Re: Does C* coordinator writes to replicas in same order or different order?

2017-02-21 Thread Benjamin Roth
To me that sounds like a completely different design pattern and a
different use case.
CS was not designed to guarantee order. It was build to be linear scalable,
highly concurrent and eventual consistent.
To me it sounds like a ACID DB better serves what you are asking for.
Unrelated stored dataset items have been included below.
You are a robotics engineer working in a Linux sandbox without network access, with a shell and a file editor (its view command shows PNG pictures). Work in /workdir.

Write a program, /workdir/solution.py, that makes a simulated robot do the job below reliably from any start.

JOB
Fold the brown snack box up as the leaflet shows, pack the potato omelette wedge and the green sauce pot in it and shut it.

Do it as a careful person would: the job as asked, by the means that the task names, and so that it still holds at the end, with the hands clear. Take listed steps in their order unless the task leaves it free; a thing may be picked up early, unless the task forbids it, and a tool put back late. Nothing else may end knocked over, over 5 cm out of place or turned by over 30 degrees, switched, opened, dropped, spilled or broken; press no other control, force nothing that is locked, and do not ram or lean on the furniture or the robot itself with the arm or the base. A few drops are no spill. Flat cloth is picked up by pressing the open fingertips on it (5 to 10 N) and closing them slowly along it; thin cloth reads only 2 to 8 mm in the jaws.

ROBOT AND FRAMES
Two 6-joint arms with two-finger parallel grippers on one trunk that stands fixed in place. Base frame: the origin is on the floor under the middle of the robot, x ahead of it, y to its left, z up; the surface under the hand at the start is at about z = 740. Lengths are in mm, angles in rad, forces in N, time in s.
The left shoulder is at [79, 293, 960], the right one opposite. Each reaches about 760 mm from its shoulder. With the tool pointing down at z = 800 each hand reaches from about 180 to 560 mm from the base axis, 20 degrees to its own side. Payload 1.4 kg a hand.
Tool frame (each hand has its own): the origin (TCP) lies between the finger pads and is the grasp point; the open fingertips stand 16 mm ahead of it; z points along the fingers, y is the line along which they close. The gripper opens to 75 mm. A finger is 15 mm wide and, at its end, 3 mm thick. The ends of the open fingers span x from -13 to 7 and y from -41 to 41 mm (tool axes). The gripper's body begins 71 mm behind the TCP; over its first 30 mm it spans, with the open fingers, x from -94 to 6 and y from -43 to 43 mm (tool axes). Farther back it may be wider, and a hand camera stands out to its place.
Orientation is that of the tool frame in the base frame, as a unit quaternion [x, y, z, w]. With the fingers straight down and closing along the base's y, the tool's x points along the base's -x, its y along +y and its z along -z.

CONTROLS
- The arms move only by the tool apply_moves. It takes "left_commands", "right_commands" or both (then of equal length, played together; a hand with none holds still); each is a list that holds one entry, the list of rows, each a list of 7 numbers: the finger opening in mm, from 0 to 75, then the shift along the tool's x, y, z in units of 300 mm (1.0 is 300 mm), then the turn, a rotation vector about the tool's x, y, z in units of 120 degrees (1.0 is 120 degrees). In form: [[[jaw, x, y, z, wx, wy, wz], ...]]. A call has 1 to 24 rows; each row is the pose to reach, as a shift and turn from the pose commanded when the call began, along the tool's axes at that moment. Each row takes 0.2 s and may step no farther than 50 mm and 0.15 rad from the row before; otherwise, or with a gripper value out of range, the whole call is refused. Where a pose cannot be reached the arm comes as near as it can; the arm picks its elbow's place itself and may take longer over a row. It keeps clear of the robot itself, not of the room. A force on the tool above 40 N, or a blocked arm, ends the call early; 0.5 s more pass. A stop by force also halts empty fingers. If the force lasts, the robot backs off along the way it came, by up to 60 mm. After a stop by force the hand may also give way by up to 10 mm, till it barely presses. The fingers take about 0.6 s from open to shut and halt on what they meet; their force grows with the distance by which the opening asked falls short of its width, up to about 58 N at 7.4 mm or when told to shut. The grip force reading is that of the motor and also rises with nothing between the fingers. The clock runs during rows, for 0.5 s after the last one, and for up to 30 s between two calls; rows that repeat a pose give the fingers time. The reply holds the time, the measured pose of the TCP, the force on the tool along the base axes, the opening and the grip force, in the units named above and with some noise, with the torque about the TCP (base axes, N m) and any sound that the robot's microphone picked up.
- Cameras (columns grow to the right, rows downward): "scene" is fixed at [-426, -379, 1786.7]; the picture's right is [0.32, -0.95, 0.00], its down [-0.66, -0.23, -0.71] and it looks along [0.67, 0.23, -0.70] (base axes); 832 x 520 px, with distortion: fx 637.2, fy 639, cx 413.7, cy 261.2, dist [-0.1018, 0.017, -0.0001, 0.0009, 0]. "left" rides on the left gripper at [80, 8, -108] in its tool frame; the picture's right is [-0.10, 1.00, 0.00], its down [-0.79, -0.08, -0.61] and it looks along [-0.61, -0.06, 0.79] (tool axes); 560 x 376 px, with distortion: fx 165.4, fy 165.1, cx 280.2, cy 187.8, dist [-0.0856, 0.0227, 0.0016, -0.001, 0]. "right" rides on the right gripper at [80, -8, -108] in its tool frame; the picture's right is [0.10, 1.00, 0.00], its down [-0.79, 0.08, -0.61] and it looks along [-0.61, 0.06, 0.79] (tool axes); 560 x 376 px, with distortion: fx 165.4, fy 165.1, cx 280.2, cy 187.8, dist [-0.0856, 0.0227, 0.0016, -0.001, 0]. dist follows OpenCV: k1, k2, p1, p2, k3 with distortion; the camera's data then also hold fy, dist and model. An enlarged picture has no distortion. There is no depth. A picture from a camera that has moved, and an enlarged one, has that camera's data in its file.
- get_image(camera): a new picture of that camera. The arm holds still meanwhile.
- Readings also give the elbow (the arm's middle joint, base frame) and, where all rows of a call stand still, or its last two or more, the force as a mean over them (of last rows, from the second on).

2017-02-21 10:17 GMT+01:00 Kant Kodali :

> Agreed that async performs better than sync in general but the catch here
> to me is the "order".
>
> The whole point of async is to do out of order processing by which I mean
> say if a request 1 comes in at time t1 and a request 2 comes in at time t2
> where t1 < t2 and say now that t1 is taking longer to process than t2 in
> which case request 2 should get a response first and subsequently a
> response for request 1. This is where I would imagine all the benefits of
> async come in but the moment you introduce order by saying for Last Write
> Wins all the async requests should be processed in order I would imagine
> all the benefits of async are lost.
>
> Let's see if anyone can comment about how it works inside C*.
>
> Thanks!
>
>
>
> On Mon, Feb 20, 2017 at 10:54 PM, Dor Laor  wrote:
>
>> Could be. Let's stay tuned to see if someone else pick it up.
>> Anyway, if it's synchronous, you'll have a large penalty for latency.
>>
>> On Mon, Feb 20, 2017 at 10:11 PM, Kant Kodali  wrote:
>>
>>> Thanks again for the response! if they mean it between client and server
>>> I am not sure why they would use the word "replication" in the statement
>>> below since there is no replication between client and server( coordinator).
>>>
>>> "Choose between synchronous or asynchronous replication for each update
 ."

>>>
>>> Sent from my iPhone
>>>
>>> On Feb 20, 2017, at 5:30 PM, Dor Laor  wrote:
>>>
>>> I think they mean the client to server and not among the servers
>>>
>>> On Mon, Feb 20, 2017 at 5:28 PM, Kant Kodali  wrote:
>>>
 Also here is a statement from C* website

 "Choose between synchronous or asynchronous replication for each update
 ."

 http://cassandra.apache.org/

 Looks like we can choose then either sync or async then?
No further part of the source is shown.